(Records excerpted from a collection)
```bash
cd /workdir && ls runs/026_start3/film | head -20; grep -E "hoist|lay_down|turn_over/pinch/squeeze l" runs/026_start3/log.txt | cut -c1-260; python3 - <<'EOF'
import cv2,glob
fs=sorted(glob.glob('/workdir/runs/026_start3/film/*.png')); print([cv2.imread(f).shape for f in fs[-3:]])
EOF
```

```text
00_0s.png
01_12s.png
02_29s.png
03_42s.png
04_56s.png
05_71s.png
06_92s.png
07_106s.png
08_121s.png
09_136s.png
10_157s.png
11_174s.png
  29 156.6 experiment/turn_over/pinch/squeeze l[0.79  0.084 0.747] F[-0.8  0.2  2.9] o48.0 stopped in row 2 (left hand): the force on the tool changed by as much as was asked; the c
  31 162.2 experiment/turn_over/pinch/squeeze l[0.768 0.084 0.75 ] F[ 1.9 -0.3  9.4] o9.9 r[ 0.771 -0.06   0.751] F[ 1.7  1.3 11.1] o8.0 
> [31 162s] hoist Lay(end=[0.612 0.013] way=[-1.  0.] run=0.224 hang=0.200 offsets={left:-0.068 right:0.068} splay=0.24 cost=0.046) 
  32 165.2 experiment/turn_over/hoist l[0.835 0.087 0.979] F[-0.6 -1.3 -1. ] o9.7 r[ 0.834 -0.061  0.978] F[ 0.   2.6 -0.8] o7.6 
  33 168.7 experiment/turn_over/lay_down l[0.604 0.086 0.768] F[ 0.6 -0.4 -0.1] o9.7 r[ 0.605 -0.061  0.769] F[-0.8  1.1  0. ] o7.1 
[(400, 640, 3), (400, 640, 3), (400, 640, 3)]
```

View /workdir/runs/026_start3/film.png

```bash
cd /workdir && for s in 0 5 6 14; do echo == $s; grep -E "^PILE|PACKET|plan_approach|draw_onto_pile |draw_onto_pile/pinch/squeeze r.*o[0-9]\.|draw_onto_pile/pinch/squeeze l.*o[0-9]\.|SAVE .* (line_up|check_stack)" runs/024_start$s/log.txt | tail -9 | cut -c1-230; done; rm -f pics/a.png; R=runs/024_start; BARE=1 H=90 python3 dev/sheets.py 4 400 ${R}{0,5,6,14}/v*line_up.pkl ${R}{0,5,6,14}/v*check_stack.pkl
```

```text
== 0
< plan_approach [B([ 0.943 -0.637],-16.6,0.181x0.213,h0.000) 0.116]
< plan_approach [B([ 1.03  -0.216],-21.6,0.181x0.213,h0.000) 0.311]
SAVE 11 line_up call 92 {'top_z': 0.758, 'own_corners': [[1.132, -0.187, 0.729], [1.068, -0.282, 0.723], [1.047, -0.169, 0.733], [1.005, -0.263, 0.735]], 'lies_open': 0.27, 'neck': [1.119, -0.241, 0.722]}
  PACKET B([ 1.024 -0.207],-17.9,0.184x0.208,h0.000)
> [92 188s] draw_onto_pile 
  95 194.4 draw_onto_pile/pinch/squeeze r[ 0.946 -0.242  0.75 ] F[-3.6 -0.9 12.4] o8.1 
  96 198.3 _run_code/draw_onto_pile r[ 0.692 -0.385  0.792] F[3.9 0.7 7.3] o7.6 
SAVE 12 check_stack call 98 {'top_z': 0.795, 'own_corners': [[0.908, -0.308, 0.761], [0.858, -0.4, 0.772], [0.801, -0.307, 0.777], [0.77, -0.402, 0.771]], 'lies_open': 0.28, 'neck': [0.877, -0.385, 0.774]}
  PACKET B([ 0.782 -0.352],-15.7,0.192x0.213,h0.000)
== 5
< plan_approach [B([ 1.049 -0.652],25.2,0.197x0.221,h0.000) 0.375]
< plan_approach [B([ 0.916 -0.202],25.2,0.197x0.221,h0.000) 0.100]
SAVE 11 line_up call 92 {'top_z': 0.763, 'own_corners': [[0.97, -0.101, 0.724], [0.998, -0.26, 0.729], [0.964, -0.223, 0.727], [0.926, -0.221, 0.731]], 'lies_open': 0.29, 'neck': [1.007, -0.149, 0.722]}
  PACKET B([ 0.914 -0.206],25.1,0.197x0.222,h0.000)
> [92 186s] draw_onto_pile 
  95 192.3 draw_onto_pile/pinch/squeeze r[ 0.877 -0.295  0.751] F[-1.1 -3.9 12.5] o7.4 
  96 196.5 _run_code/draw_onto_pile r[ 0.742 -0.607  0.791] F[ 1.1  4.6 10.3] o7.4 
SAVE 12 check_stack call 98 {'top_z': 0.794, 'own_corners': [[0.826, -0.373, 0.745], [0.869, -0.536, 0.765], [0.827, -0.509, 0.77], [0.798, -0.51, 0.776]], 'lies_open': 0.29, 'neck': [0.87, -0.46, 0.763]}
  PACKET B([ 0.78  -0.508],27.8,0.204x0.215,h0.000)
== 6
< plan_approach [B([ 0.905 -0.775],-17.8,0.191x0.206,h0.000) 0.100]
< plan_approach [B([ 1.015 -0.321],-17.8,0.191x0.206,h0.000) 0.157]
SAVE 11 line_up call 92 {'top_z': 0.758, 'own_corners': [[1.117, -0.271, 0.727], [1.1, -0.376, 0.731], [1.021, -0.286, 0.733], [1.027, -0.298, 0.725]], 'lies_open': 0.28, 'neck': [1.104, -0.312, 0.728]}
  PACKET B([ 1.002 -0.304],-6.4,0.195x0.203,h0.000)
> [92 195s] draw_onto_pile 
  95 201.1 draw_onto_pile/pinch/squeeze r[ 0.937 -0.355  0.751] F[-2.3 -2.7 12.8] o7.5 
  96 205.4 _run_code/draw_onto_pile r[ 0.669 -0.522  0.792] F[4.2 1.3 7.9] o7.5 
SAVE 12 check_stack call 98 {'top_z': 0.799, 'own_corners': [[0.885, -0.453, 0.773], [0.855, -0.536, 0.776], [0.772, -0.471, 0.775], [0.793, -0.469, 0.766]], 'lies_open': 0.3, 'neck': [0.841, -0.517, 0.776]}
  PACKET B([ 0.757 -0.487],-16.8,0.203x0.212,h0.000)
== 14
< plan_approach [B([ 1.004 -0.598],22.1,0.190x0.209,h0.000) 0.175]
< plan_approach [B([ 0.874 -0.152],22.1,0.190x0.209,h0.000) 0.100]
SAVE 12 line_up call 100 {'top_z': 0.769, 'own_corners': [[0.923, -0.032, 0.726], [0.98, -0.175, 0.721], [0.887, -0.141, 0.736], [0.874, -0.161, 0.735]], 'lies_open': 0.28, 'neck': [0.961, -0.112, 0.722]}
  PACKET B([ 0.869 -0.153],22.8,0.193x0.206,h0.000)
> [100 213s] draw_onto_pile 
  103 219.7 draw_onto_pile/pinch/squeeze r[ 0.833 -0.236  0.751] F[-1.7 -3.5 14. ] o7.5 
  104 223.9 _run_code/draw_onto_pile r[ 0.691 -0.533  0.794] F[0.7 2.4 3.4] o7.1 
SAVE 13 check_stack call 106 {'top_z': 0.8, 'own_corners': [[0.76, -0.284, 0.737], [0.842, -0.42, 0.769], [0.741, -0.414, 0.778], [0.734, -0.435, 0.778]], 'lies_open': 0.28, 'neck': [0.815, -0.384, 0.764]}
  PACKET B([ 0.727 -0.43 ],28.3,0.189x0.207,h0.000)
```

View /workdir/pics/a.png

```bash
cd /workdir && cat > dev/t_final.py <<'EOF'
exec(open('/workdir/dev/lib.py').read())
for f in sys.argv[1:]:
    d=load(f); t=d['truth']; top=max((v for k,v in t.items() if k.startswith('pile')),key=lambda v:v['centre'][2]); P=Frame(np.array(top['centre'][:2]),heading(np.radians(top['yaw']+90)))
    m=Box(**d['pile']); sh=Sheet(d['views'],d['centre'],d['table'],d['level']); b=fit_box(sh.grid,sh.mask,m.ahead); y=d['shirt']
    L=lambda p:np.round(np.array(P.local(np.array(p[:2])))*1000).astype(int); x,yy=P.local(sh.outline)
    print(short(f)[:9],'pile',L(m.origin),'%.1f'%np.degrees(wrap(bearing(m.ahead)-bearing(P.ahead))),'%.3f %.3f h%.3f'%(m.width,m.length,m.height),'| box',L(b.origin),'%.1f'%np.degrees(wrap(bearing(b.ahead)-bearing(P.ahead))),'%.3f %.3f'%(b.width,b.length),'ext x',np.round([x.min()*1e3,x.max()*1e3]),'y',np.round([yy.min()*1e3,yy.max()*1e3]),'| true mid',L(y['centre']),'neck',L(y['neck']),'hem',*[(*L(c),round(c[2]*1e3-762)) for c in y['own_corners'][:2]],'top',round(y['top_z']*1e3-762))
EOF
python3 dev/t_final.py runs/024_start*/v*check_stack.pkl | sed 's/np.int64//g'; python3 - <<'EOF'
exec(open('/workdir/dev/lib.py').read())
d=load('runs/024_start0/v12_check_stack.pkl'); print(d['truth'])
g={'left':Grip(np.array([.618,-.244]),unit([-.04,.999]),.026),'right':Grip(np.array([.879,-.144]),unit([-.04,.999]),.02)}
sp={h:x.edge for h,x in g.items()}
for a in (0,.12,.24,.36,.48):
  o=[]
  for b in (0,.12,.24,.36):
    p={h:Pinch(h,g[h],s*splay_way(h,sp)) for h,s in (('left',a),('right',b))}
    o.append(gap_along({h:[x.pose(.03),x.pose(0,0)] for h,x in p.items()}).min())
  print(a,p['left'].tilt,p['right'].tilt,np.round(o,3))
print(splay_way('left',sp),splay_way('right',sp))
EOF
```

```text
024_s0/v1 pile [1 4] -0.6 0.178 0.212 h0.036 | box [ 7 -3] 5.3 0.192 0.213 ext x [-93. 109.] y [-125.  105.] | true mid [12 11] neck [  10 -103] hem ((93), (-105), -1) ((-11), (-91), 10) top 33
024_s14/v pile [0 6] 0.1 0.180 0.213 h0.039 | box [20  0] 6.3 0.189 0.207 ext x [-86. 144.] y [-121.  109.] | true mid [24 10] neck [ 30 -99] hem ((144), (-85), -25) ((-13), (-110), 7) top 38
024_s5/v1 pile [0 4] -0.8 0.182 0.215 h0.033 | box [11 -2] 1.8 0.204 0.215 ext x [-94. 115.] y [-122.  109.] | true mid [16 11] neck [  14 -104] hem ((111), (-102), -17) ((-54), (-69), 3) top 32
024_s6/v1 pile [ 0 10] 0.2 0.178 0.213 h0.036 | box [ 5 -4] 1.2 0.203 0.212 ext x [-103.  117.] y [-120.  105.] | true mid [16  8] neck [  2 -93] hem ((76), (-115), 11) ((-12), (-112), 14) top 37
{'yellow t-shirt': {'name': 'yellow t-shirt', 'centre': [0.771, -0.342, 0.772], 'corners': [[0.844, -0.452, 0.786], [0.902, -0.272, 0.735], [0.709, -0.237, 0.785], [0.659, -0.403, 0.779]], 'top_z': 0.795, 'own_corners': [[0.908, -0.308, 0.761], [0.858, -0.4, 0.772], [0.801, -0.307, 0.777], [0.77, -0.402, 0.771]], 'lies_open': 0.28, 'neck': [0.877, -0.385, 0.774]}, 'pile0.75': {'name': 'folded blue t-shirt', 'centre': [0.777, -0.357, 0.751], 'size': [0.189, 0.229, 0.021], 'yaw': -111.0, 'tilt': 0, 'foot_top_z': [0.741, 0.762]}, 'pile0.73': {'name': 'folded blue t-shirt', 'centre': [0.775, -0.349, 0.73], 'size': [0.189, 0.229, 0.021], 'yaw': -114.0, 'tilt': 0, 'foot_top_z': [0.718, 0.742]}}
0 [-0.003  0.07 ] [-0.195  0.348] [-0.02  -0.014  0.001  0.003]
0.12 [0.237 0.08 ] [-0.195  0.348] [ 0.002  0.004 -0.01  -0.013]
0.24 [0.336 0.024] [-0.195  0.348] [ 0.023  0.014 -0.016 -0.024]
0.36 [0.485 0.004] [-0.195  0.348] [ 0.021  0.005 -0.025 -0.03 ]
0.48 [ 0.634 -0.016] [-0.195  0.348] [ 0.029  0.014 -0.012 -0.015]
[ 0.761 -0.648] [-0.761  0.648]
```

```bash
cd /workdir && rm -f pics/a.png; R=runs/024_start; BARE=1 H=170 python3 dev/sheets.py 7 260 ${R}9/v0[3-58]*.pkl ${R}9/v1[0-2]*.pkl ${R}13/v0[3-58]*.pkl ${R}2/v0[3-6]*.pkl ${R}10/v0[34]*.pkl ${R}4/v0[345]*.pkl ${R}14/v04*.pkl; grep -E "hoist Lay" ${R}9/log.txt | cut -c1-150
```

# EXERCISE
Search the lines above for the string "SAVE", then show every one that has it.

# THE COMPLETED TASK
cd /workdir && for s in 0 5 6 14; do echo == $s; grep -E "^PILE|PACKET|plan_approach|draw_onto_pile |draw_onto_pile/pinch/squeeze r.*o[0-9]\.|draw_onto_pile/pinch/squeeze l.*o[0-9]\.|SAVE .* (line_up|check_stack)" runs/024_start$s/log.txt | tail -9 | cut -c1-230; done; rm -f pics/a.png; R=runs/024_start; BARE=1 H=90 python3 dev/sheets.py 4 400 ${R}{0,5,6,14}/v*line_up.pkl ${R}{0,5,6,14}/v*check_stack.pkl
SAVE 11 line_up call 92 {'top_z': 0.758, 'own_corners': [[1.132, -0.187, 0.729], [1.068, -0.282, 0.723], [1.047, -0.169, 0.733], [1.005, -0.263, 0.735]], 'lies_open': 0.27, 'neck': [1.119, -0.241, 0.722]}
SAVE 12 check_stack call 98 {'top_z': 0.795, 'own_corners': [[0.908, -0.308, 0.761], [0.858, -0.4, 0.772], [0.801, -0.307, 0.777], [0.77, -0.402, 0.771]], 'lies_open': 0.28, 'neck': [0.877, -0.385, 0.774]}
SAVE 11 line_up call 92 {'top_z': 0.763, 'own_corners': [[0.97, -0.101, 0.724], [0.998, -0.26, 0.729], [0.964, -0.223, 0.727], [0.926, -0.221, 0.731]], 'lies_open': 0.29, 'neck': [1.007, -0.149, 0.722]}
SAVE 12 check_stack call 98 {'top_z': 0.794, 'own_corners': [[0.826, -0.373, 0.745], [0.869, -0.536, 0.765], [0.827, -0.509, 0.77], [0.798, -0.51, 0.776]], 'lies_open': 0.29, 'neck': [0.87, -0.46, 0.763]}
SAVE 11 line_up call 92 {'top_z': 0.758, 'own_corners': [[1.117, -0.271, 0.727], [1.1, -0.376, 0.731], [1.021, -0.286, 0.733], [1.027, -0.298, 0.725]], 'lies_open': 0.28, 'neck': [1.104, -0.312, 0.728]}
SAVE 12 check_stack call 98 {'top_z': 0.799, 'own_corners': [[0.885, -0.453, 0.773], [0.855, -0.536, 0.776], [0.772, -0.471, 0.775], [0.793, -0.469, 0.766]], 'lies_open': 0.3, 'neck': [0.841, -0.517, 0.776]}
SAVE 12 line_up call 100 {'top_z': 0.769, 'own_corners': [[0.923, -0.032, 0.726], [0.98, -0.175, 0.721], [0.887, -0.141, 0.736], [0.874, -0.161, 0.735]], 'lies_open': 0.28, 'neck': [0.961, -0.112, 0.722]}
SAVE 13 check_stack call 106 {'top_z': 0.8, 'own_corners': [[0.76, -0.284, 0.737], [0.842, -0.42, 0.769], [0.741, -0.414, 0.778], [0.734, -0.435, 0.778]], 'lies_open': 0.28, 'neck': [0.815, -0.384, 0.764]}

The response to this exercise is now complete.